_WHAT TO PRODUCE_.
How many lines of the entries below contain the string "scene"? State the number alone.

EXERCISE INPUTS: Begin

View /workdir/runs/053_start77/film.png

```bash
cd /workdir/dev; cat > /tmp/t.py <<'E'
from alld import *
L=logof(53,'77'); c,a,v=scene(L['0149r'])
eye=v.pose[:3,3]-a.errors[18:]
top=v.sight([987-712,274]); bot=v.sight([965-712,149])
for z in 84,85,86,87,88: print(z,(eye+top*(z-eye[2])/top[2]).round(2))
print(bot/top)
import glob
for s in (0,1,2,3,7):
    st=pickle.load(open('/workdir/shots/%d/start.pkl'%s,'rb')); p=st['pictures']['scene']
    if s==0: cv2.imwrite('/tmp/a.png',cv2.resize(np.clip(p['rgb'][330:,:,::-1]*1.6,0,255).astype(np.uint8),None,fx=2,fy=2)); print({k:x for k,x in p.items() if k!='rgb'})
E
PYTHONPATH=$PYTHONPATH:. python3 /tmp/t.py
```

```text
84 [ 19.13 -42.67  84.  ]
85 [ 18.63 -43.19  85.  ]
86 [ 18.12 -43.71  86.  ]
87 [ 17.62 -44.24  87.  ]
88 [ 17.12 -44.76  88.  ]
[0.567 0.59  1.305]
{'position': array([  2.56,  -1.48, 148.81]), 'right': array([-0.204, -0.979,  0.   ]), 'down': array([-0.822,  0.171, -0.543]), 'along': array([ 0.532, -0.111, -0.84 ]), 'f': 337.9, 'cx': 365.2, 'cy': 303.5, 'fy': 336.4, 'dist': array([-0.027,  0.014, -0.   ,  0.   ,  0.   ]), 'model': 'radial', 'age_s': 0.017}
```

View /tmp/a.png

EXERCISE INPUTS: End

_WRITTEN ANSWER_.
2